En “Desde ambas caras. Conversaciones con Malka Marom” (“In Her Own Words. Conversations With Malka Marom”, ECW Press, 2014; Libros del Kultrum, 2024; traducción de Elena y Cristina Villallonga) asistimos a una larga y deliciosa charla de muchas horas, años en realidad, en torno a lo divino y lo humano, conducida por una figura de la máxima confianza de Mitchell, la escritora y periodista –y cantante, compositora y bailarina– Malka Marom, canadiense como ella, que un día la vio cantando en un club, cuando malvivía en cuartos con olor al queroseno usado para matar cucarachas, y que creyó en ella más que la artista misma. Un diálogo en tres etapas –1973, 1979 y 2012– repleto de revelaciones y reflexiones genuinas, propias de un alma libre; apuntes agudos en torno a la evolución de su arte musical y a su resonancia íntima y pública.
En el origen hay otro trauma, el de la joven madre soltera que había entregado a su hija en adopción (Marom fue su primera confidente, y calló durante décadas), muchacha para postre “mal casada”. Flota la incomprensión integral de su don artístico que mostraron siempre sus figuras más cercanas, desde su madre hasta su primer y felizmente efímero marido, de quien, cosas del sistema anglo, heredaría para siempre el apellido: el real es Anderson.

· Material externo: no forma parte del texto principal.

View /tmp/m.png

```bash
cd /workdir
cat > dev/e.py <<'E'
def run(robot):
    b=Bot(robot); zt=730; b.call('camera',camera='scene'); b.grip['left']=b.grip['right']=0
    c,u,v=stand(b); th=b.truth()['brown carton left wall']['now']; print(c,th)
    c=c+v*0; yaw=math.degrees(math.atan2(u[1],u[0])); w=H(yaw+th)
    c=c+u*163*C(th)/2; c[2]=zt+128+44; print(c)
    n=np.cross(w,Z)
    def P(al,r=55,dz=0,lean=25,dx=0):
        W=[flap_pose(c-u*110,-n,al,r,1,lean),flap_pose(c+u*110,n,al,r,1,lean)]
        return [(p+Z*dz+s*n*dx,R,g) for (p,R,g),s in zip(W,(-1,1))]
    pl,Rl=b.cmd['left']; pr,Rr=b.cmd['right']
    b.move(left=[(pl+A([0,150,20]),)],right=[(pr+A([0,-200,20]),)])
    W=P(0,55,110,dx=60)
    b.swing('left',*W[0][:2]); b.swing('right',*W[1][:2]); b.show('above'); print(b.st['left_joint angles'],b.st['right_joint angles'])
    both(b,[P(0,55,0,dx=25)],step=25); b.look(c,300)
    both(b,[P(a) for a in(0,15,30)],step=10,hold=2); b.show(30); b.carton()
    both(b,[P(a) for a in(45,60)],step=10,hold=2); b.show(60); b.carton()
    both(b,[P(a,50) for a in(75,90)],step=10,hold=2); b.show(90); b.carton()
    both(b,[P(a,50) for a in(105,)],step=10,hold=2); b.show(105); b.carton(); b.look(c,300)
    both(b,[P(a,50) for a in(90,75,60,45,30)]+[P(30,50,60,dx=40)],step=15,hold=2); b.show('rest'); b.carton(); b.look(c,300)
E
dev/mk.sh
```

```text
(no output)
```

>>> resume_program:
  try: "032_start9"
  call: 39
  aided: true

Sintiéndose expulsada del Edén, y fruto del dolor, Joni Mitchell creó su obra y su propio lenguaje musical como si fuera una pintora, dice. Tocando la melódica del revés, inventando acordes extraños y volviendo locos a los bajistas al forzarlos a ir más allá de las notas fundamentales de los acordes (nadie como Jaco Pastorius: “Nos ha dado caña a todos”, lo elogia). La figura del productor para ella fue siempre innecesaria –como “un canguro o un decorador”– y se comunicaba con los músicos a su libre manera: “Pon un poco de amarillo aquí” o “un toque de Elvis”.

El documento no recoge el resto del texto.